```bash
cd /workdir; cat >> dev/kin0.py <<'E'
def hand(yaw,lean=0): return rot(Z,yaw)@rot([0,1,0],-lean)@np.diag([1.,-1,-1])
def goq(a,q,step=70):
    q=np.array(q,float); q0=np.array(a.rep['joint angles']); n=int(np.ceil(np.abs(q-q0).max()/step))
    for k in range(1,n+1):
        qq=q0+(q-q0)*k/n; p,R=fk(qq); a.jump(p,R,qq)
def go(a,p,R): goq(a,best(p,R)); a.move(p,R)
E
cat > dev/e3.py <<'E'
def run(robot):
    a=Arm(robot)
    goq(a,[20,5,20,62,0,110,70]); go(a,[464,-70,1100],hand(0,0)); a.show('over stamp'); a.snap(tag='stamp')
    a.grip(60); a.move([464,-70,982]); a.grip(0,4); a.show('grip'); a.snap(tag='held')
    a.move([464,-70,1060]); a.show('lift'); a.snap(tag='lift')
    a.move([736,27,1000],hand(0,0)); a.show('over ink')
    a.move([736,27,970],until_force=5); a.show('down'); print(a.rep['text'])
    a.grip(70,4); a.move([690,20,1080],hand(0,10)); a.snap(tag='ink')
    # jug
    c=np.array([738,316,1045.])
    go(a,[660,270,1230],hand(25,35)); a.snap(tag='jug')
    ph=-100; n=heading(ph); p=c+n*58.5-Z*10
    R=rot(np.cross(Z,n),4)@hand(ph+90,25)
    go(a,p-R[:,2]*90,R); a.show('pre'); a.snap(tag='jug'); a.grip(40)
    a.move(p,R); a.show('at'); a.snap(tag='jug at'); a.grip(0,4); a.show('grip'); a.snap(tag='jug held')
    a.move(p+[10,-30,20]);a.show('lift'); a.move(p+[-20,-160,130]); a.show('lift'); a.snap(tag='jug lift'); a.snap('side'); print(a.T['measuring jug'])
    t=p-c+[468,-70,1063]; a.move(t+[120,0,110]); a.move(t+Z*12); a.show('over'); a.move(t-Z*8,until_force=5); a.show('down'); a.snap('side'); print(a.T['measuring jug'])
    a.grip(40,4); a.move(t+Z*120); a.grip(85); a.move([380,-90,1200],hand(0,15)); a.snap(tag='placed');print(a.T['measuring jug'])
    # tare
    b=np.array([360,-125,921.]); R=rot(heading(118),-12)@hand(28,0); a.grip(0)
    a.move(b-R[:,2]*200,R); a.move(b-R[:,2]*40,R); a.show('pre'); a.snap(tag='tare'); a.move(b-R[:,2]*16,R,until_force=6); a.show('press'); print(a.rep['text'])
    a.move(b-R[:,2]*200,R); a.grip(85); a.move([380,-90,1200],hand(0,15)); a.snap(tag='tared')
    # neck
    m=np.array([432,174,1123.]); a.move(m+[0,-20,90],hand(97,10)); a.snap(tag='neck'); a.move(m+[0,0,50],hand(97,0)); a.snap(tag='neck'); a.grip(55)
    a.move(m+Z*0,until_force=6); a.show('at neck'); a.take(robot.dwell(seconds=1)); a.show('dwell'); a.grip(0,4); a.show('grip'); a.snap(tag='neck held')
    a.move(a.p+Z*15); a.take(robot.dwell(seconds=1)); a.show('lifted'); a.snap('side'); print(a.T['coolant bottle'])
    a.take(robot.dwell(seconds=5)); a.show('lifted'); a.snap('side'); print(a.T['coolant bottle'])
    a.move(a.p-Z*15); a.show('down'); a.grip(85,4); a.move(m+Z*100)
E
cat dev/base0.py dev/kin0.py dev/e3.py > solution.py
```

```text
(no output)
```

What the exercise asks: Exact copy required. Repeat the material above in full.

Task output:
```bash
cd /workdir; cat >> dev/kin0.py <<'E'
def hand(yaw,lean=0): return rot(Z,yaw)@rot([0,1,0],-lean)@np.diag([1.,-1,-1])
def goq(a,q,step=70):
    q=np.array(q,float); q0=np.array(a.rep['joint angles']); n=int(np.ceil(np.abs(q-q0).max()/step))
    for k in range(1,n+1):
        qq=q0+(q-q0)*k/n; p,R=fk(qq); a.jump(p,R,qq)
def go(a,p,R): goq(a,best(p,R)); a.move(p,R)
E
cat > dev/e3.py <<'E'
def run(robot):
    a=Arm(robot)
    goq(a,[20,5,20,62,0,110,70]); go(a,[464,-70,1100],hand(0,0)); a.show('over stamp'); a.snap(tag='stamp')
    a.grip(60); a.move([464,-70,982]); a.grip(0,4); a.show('grip'); a.snap(tag='held')
    a.move([464,-70,1060]); a.show('lift'); a.snap(tag='lift')
    a.move([736,27,1000],hand(0,0)); a.show('over ink')
    a.move([736,27,970],until_force=5); a.show('down'); print(a.rep['text'])
    a.grip(70,4); a.move([690,20,1080],hand(0,10)); a.snap(tag='ink')
    # jug
    c=np.array([738,316,1045.])
    go(a,[660,270,1230],hand(25,35)); a.snap(tag='jug')
    ph=-100; n=heading(ph); p=c+n*58.5-Z*10
    R=rot(np.cross(Z,n),4)@hand(ph+90,25)
    go(a,p-R[:,2]*90,R); a.show('pre'); a.snap(tag='jug'); a.grip(40)
    a.move(p,R); a.show('at'); a.snap(tag='jug at'); a.grip(0,4); a.show('grip'); a.snap(tag='jug held')
    a.move(p+[10,-30,20]);a.show('lift'); a.move(p+[-20,-160,130]); a.show('lift'); a.snap(tag='jug lift'); a.snap('side'); print(a.T['measuring jug'])
    t=p-c+[468,-70,1063]; a.move(t+[120,0,110]); a.move(t+Z*12); a.show('over'); a.move(t-Z*8,until_force=5); a.show('down'); a.snap('side'); print(a.T['measuring jug'])
    a.grip(40,4); a.move(t+Z*120); a.grip(85); a.move([380,-90,1200],hand(0,15)); a.snap(tag='placed');print(a.T['measuring jug'])
    # tare
    b=np.array([360,-125,921.]); R=rot(heading(118),-12)@hand(28,0); a.grip(0)
    a.move(b-R[:,2]*200,R); a.move(b-R[:,2]*40,R); a.show('pre'); a.snap(tag='tare'); a.move(b-R[:,2]*16,R,until_force=6); a.show('press'); print(a.rep['text'])
    a.move(b-R[:,2]*200,R); a.grip(85); a.move([380,-90,1200],hand(0,15)); a.snap(tag='tared')
    # neck
    m=np.array([432,174,1123.]); a.move(m+[0,-20,90],hand(97,10)); a.snap(tag='neck'); a.move(m+[0,0,50],hand(97,0)); a.snap(tag='neck'); a.grip(55)
    a.move(m+Z*0,until_force=6); a.show('at neck'); a.take(robot.dwell(seconds=1)); a.show('dwell'); a.grip(0,4); a.show('grip'); a.snap(tag='neck held')
    a.move(a.p+Z*15); a.take(robot.dwell(seconds=1)); a.show('lifted'); a.snap('side'); print(a.T['coolant bottle'])
    a.take(robot.dwell(seconds=5)); a.show('lifted'); a.snap('side'); print(a.T['coolant bottle'])
    a.move(a.p-Z*15); a.show('down'); a.grip(85,4); a.move(m+Z*100)
E
cat dev/base0.py dev/kin0.py dev/e3.py > solution.py
```

```text
(no output)
```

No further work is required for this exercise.